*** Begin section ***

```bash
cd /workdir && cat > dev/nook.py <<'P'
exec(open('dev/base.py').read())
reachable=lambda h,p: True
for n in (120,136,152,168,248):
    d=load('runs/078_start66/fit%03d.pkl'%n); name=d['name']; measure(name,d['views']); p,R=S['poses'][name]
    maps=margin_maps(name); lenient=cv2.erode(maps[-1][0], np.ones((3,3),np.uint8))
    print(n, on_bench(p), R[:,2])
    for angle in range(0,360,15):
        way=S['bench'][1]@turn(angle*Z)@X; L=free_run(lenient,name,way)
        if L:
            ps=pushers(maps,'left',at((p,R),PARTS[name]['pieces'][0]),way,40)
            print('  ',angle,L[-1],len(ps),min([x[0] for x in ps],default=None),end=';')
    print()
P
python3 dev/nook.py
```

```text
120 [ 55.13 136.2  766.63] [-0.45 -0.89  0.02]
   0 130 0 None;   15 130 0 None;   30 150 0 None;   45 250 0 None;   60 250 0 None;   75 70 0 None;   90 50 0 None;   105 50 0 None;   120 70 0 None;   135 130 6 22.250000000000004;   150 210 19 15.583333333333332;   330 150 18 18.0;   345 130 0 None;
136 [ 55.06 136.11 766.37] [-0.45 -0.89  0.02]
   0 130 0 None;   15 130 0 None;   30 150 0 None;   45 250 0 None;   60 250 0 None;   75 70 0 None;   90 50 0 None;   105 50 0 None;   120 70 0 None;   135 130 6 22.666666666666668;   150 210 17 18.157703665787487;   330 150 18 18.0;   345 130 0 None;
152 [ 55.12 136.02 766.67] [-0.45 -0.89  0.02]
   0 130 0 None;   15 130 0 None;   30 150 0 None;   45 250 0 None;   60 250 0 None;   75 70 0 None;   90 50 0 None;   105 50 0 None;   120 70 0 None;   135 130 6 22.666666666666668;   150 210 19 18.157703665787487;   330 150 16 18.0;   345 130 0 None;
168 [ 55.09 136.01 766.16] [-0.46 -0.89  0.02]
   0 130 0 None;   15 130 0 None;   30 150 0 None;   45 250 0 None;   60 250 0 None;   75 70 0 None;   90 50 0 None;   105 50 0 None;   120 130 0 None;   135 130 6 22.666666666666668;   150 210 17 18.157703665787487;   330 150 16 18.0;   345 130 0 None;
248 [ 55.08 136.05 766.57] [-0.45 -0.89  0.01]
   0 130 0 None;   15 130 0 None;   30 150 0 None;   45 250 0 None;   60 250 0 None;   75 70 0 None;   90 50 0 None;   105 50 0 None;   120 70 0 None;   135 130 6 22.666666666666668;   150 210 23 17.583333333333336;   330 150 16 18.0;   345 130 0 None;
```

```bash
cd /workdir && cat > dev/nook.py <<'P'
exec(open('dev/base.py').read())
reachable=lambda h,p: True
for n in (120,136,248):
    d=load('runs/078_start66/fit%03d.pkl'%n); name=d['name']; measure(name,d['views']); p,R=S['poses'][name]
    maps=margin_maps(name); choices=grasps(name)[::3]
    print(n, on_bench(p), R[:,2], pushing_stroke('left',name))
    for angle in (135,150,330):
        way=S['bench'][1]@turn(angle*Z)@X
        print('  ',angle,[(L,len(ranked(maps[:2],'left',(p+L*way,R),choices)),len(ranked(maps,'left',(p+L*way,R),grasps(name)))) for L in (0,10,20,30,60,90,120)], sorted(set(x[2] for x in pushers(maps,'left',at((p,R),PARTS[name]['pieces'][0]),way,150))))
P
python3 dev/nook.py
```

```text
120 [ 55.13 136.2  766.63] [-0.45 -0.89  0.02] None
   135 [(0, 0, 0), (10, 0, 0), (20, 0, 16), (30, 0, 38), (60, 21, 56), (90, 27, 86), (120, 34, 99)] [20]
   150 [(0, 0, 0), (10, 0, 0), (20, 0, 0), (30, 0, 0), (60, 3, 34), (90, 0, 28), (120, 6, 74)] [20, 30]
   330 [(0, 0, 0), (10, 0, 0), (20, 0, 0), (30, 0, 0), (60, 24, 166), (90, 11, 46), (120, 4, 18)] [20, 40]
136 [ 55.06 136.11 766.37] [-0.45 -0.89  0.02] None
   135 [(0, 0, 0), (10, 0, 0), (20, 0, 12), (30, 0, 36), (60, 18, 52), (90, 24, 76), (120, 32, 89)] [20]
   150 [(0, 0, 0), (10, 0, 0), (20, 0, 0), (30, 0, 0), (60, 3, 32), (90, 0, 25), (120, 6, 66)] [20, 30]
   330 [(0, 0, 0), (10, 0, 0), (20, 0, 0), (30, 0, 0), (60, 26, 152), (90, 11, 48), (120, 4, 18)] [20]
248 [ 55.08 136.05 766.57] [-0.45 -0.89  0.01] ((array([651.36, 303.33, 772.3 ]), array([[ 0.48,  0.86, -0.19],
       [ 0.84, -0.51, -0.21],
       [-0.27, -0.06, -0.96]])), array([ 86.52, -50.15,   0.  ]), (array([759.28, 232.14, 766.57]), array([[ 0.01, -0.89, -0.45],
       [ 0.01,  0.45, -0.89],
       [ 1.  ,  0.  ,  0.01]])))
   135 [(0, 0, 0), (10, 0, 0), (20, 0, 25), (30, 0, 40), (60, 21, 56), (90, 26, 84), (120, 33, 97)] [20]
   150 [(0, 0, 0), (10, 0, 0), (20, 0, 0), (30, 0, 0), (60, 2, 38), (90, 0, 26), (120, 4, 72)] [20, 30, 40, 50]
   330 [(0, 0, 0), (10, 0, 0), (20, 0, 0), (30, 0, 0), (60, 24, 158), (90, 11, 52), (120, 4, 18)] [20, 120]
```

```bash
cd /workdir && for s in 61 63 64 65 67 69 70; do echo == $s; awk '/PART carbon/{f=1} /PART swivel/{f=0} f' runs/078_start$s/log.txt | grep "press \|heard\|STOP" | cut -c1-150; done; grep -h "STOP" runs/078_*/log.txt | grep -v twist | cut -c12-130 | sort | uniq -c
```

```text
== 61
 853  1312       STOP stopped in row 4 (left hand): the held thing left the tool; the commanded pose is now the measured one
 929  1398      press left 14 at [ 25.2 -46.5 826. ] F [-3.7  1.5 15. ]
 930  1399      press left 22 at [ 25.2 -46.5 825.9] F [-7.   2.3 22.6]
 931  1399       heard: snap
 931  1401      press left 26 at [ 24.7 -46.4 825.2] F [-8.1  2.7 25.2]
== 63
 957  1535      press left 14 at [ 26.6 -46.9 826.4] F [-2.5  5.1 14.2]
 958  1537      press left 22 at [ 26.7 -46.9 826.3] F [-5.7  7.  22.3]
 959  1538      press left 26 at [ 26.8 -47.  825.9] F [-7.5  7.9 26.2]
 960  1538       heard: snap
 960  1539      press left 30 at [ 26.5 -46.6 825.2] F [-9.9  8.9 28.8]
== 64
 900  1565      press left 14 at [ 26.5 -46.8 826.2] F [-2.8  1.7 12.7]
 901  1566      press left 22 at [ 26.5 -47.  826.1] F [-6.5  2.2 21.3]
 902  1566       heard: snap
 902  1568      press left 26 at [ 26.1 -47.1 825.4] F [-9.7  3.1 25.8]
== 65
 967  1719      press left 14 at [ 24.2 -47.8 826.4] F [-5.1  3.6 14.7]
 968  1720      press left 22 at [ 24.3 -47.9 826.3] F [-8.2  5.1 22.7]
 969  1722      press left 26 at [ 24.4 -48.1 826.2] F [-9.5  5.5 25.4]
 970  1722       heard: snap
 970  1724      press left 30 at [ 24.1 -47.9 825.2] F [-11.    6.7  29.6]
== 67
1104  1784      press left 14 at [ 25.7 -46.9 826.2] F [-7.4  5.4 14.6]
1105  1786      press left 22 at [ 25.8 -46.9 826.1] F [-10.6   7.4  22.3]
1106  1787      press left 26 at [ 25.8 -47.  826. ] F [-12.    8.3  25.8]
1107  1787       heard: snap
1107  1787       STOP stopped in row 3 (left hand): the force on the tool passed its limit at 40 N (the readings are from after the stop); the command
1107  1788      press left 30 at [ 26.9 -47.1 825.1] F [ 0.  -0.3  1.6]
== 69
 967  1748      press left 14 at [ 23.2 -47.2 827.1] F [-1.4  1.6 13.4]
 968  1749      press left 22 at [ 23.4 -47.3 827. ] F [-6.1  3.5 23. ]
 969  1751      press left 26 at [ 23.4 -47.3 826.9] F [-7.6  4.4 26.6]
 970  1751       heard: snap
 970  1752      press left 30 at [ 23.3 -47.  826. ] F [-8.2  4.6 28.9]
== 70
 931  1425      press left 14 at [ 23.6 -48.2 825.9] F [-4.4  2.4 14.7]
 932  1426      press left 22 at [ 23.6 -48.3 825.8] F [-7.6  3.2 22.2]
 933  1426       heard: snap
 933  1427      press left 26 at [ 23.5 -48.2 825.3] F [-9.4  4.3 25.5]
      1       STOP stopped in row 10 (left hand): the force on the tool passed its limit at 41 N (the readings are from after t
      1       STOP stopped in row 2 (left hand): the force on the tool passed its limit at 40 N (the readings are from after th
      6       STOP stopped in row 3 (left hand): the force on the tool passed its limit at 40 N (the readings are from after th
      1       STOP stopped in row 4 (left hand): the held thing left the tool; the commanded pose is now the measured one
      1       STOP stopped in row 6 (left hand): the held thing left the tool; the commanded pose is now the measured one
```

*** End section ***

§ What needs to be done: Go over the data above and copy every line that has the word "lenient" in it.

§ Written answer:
    maps=margin_maps(name); lenient=cv2.erode(maps[-1][0], np.ones((3,3),np.uint8))
        way=S['bench'][1]@turn(angle*Z)@X; L=free_run(lenient,name,way)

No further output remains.